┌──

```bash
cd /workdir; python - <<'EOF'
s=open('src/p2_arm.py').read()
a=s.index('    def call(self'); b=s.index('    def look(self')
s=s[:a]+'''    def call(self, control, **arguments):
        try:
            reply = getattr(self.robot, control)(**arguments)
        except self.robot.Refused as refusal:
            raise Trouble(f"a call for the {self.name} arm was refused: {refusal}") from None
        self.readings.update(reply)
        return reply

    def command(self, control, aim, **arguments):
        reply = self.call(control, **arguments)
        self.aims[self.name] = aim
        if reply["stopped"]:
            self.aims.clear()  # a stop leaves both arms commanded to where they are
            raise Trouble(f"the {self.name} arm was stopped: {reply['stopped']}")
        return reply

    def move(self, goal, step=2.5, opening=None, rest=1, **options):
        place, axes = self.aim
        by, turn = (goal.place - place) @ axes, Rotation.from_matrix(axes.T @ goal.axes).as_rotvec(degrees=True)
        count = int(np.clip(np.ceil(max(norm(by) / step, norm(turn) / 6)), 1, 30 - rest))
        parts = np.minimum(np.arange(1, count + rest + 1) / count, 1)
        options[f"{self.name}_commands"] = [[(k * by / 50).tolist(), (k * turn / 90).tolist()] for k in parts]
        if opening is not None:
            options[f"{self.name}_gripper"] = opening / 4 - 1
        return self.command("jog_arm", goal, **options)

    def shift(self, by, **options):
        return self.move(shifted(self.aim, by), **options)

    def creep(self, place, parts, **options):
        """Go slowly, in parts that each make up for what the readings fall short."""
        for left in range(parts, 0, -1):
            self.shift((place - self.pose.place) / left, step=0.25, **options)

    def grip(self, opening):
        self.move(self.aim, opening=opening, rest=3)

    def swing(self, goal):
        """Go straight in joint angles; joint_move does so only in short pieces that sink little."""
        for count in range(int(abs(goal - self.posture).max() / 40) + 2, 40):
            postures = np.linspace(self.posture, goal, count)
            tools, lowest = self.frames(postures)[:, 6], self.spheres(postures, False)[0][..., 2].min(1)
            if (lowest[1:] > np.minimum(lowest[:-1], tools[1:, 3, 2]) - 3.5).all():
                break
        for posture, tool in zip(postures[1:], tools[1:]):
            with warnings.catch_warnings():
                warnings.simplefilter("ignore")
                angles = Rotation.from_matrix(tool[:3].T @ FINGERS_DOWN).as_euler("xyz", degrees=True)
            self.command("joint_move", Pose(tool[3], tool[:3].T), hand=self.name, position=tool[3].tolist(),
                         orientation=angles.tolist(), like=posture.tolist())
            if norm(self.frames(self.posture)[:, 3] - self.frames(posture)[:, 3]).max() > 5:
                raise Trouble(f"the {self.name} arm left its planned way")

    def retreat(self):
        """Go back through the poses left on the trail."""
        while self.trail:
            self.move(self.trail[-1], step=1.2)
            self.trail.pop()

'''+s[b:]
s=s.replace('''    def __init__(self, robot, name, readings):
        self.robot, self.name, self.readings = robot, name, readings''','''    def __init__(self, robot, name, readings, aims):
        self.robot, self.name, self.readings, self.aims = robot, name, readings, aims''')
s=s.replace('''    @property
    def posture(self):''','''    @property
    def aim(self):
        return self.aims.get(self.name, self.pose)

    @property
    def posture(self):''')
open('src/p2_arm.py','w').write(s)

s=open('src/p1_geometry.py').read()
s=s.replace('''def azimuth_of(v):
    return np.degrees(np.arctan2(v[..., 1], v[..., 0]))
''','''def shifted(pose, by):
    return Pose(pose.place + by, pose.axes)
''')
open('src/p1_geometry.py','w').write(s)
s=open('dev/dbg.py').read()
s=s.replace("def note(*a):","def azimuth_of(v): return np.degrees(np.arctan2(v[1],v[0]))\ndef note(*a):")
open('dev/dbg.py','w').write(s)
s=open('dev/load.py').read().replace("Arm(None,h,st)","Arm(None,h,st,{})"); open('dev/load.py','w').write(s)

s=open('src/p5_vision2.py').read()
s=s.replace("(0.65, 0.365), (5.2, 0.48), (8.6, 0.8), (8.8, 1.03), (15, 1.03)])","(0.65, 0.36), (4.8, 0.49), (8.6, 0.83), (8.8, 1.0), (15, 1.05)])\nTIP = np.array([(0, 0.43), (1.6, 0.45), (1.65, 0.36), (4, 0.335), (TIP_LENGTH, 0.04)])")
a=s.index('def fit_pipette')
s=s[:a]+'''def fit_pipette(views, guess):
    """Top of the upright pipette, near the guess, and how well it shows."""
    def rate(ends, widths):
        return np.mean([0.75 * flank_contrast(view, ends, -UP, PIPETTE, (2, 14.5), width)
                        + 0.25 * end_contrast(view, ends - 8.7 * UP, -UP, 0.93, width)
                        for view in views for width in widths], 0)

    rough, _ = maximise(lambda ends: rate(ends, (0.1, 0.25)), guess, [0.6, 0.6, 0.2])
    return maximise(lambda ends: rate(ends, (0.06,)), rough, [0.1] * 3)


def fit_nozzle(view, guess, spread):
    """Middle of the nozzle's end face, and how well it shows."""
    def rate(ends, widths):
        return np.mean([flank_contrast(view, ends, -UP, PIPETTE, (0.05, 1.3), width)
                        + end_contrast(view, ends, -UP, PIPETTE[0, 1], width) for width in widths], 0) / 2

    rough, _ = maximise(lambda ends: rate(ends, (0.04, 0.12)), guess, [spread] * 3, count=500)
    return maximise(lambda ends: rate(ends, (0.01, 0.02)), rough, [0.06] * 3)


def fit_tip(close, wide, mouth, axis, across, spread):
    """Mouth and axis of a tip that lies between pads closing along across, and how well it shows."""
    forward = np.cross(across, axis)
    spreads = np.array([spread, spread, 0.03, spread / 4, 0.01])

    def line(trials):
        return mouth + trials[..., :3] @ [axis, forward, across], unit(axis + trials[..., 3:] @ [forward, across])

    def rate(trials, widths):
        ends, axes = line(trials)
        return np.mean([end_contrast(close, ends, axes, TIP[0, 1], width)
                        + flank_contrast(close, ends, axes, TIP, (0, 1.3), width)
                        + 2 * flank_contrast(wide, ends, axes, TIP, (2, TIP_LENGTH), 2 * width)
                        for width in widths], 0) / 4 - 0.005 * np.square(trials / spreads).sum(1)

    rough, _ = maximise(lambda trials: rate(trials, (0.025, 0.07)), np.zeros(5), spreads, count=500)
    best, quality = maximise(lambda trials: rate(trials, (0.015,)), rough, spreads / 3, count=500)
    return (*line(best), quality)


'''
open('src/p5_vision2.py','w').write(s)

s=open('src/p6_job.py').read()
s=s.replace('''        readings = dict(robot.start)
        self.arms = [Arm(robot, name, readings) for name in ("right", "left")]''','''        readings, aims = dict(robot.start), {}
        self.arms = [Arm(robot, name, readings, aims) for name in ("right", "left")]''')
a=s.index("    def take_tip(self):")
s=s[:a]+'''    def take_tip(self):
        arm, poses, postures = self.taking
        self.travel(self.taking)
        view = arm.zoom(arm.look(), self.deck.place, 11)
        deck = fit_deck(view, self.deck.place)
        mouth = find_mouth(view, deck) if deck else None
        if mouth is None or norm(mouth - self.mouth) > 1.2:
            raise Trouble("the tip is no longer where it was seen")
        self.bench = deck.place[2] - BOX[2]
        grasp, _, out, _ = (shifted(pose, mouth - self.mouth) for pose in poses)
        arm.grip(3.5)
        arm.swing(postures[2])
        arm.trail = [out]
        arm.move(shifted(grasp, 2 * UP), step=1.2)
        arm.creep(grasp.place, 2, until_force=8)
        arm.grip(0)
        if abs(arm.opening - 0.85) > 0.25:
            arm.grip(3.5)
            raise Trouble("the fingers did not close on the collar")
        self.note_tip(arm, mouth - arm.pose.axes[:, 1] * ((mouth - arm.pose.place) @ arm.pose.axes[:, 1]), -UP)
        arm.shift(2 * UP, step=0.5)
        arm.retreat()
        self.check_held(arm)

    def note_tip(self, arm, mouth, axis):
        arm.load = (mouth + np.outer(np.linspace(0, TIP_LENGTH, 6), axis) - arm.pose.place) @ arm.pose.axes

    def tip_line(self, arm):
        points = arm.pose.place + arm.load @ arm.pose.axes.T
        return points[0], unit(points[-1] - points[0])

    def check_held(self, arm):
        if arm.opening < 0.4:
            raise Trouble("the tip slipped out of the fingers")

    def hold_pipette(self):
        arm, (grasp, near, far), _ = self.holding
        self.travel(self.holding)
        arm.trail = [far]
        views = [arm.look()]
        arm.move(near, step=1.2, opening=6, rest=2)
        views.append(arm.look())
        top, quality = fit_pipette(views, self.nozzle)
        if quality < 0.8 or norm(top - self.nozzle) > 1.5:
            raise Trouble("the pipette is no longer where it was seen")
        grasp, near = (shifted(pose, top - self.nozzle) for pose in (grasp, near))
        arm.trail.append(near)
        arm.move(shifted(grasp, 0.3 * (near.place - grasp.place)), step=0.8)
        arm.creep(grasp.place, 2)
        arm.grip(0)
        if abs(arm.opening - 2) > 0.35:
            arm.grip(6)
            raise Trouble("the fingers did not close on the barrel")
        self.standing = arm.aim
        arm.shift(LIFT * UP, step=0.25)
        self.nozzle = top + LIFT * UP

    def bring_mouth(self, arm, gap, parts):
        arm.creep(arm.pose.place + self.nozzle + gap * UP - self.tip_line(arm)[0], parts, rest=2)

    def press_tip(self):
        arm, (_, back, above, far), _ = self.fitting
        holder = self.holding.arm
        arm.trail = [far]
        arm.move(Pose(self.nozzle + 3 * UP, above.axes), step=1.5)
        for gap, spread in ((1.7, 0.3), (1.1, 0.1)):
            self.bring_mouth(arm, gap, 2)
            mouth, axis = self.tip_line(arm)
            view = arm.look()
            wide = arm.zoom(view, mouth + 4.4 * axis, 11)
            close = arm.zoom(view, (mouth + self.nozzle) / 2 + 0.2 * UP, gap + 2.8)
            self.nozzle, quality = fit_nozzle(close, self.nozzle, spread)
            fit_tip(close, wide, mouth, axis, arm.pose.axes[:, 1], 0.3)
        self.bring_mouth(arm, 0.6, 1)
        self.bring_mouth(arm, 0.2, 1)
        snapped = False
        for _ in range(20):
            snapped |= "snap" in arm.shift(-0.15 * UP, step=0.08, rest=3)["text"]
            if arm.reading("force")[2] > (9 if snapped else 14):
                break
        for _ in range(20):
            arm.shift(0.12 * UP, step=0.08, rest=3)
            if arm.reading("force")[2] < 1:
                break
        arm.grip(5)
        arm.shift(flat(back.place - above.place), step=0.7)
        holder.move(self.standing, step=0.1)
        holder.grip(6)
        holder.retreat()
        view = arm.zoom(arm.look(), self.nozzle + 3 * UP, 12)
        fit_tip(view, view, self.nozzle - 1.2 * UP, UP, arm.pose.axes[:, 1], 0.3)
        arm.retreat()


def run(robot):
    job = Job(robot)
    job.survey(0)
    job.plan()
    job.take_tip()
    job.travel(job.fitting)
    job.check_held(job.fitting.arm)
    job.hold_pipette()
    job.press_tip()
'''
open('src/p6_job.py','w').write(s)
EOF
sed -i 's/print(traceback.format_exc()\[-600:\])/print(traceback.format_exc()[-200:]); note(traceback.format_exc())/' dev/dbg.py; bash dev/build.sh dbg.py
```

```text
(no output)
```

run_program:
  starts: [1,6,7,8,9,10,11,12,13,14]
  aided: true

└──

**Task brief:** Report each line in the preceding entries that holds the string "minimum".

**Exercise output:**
        parts = np.minimum(np.arange(1, count + rest + 1) / count, 1)
            if (lowest[1:] > np.minimum(lowest[:-1], tools[1:, 3, 2]) - 3.5).all():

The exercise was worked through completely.